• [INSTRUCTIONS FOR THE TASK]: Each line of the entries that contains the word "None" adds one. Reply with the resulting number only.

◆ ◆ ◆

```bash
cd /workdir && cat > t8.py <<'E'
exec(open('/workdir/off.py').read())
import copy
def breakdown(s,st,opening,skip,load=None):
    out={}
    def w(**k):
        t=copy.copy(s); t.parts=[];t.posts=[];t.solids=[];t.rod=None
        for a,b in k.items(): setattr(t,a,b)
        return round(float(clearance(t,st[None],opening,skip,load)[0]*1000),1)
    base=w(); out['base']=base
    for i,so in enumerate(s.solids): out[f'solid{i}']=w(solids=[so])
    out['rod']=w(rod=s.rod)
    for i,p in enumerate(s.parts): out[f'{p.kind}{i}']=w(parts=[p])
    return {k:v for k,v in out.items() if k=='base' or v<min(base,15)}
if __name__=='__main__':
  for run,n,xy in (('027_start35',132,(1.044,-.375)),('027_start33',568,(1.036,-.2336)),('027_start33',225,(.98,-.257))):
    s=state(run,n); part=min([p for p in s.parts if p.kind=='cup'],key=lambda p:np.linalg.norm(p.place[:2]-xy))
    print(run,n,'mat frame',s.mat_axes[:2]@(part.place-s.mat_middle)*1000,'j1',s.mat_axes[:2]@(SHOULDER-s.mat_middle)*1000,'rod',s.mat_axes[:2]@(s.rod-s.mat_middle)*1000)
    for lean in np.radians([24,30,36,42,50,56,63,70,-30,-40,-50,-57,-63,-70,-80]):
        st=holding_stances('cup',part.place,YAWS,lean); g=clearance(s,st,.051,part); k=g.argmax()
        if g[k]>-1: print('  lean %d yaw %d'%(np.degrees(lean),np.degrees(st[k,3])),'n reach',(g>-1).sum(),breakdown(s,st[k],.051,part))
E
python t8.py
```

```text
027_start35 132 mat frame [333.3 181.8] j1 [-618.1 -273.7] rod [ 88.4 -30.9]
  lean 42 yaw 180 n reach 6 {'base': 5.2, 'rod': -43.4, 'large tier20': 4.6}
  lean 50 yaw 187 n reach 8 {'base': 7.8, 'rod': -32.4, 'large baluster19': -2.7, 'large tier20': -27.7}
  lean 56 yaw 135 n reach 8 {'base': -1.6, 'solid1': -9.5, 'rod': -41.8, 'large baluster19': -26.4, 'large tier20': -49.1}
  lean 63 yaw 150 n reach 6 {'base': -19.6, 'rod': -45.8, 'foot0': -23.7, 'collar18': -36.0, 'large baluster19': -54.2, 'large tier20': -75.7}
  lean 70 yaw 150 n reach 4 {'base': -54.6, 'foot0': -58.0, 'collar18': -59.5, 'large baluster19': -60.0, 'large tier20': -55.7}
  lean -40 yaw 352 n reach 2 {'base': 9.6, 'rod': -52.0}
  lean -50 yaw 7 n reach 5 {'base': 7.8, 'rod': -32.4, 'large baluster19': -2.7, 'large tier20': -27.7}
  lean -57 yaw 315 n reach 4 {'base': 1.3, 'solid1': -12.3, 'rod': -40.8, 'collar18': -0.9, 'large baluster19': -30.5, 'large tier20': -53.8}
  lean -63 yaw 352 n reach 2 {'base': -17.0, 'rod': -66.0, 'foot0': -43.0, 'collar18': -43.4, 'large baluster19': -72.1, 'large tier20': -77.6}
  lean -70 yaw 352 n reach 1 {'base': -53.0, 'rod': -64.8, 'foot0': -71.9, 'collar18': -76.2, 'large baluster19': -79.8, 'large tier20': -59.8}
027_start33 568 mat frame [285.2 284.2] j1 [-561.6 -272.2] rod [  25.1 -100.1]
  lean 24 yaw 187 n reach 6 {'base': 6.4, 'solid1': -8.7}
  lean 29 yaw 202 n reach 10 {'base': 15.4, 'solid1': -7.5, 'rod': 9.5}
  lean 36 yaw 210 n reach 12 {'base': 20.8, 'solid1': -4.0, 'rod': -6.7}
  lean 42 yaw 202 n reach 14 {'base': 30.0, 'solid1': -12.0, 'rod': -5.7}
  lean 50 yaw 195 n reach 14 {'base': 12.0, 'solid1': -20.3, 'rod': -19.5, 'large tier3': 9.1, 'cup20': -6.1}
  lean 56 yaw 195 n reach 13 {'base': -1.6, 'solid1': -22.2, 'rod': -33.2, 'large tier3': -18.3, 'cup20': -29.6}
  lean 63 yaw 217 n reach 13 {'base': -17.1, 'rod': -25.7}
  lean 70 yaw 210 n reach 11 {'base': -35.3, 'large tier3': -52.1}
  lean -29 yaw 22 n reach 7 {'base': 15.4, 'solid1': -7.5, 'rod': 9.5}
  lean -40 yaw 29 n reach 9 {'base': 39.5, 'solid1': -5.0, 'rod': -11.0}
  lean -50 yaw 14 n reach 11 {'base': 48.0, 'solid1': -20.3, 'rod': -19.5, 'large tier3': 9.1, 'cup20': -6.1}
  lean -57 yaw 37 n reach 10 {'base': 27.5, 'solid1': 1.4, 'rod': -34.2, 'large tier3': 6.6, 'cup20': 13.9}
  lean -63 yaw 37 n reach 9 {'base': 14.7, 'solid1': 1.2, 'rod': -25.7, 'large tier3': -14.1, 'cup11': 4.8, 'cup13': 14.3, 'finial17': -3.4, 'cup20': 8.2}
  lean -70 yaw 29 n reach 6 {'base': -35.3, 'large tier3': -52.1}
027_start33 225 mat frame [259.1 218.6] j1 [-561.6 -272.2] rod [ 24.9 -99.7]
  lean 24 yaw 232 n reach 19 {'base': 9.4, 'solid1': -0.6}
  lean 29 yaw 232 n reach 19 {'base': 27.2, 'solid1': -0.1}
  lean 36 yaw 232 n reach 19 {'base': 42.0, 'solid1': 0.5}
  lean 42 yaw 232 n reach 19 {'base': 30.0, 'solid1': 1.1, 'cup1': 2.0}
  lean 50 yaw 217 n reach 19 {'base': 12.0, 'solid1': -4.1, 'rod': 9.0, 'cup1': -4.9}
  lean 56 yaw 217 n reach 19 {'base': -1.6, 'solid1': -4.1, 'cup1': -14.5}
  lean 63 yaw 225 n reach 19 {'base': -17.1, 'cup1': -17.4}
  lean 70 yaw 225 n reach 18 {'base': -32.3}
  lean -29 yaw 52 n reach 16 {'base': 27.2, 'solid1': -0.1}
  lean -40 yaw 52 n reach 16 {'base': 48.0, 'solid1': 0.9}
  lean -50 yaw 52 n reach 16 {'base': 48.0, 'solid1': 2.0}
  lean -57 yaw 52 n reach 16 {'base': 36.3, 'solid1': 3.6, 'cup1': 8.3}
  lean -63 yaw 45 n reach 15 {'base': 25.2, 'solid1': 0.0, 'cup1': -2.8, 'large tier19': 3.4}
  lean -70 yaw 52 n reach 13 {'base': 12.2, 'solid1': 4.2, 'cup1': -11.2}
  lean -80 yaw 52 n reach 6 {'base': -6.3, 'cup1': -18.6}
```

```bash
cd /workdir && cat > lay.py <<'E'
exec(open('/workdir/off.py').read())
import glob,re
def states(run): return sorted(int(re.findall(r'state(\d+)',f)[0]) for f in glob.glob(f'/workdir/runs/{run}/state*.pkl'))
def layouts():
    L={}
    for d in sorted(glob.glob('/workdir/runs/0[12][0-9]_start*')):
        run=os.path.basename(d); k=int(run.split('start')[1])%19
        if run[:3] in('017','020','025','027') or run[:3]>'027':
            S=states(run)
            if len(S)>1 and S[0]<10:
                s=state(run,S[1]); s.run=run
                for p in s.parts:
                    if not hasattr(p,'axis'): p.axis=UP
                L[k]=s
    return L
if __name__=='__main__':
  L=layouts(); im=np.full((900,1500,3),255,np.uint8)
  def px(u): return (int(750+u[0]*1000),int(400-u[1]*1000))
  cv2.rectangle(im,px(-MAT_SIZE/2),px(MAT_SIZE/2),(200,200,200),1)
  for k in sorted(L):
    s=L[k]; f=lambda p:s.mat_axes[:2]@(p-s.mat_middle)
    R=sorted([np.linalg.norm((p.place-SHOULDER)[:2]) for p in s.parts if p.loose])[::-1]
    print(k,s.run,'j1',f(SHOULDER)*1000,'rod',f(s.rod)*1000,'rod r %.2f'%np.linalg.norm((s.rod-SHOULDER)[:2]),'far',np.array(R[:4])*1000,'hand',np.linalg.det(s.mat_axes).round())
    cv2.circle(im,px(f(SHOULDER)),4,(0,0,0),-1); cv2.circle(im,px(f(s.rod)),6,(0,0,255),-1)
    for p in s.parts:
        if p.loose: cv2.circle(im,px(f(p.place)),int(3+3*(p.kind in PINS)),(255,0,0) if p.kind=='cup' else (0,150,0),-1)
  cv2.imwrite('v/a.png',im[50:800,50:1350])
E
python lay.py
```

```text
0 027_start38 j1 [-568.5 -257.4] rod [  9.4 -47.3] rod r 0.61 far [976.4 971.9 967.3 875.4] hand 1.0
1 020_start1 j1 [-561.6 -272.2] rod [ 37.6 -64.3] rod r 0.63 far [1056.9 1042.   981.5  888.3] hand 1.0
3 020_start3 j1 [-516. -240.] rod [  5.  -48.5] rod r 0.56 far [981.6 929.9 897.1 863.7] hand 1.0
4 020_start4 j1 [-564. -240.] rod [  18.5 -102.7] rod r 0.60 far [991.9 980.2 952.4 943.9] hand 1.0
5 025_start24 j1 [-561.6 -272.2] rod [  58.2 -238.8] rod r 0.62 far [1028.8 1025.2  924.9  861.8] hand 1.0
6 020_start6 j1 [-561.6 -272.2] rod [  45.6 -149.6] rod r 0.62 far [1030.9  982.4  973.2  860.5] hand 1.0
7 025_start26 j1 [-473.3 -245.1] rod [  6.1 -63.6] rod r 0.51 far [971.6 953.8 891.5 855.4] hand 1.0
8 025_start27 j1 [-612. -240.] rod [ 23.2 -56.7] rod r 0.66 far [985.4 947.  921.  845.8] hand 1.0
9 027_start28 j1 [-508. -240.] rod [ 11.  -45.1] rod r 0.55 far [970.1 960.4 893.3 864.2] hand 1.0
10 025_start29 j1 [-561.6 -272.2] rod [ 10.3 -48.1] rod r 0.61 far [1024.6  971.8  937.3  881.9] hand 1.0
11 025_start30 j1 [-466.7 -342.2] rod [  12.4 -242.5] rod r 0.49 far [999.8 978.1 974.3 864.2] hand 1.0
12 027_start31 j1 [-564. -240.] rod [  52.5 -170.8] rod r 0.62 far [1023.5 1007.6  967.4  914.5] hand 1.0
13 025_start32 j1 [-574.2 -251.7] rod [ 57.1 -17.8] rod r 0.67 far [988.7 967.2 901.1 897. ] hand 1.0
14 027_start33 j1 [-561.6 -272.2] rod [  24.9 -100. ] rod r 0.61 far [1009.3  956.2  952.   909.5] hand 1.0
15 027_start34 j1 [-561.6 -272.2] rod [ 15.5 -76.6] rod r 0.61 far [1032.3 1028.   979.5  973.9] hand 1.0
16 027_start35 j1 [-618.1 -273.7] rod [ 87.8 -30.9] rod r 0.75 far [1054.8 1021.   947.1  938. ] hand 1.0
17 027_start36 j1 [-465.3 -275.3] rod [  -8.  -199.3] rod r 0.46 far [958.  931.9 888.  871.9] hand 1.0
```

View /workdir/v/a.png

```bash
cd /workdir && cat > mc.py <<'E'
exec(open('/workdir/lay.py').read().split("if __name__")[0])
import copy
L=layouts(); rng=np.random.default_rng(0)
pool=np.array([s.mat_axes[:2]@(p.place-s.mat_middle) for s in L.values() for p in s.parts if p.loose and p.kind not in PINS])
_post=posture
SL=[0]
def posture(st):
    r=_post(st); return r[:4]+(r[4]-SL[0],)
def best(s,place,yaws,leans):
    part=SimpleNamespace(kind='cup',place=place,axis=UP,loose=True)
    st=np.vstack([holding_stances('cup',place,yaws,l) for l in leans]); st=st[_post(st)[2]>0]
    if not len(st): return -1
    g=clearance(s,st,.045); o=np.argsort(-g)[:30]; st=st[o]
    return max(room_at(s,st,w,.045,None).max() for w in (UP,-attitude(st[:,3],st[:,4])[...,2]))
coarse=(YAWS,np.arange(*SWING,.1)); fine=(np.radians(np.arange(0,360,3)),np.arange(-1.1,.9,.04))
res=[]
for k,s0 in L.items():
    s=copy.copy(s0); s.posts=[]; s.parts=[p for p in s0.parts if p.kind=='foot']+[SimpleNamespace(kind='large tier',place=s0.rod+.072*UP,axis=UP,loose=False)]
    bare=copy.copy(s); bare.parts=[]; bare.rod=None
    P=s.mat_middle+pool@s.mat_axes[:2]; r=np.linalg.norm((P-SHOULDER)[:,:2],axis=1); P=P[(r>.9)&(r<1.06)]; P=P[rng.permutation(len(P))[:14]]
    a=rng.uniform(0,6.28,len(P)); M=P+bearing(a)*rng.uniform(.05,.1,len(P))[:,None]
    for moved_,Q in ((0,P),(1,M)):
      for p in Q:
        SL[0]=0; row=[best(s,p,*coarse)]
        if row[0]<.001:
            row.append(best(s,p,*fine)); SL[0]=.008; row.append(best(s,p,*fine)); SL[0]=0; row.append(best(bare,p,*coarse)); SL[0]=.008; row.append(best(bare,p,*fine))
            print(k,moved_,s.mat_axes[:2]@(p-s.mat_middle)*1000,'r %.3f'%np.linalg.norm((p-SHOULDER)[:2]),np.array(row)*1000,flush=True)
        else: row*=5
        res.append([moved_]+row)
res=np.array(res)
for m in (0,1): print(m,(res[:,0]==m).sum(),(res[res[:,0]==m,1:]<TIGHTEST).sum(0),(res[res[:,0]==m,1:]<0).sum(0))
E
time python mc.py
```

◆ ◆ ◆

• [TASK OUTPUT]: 6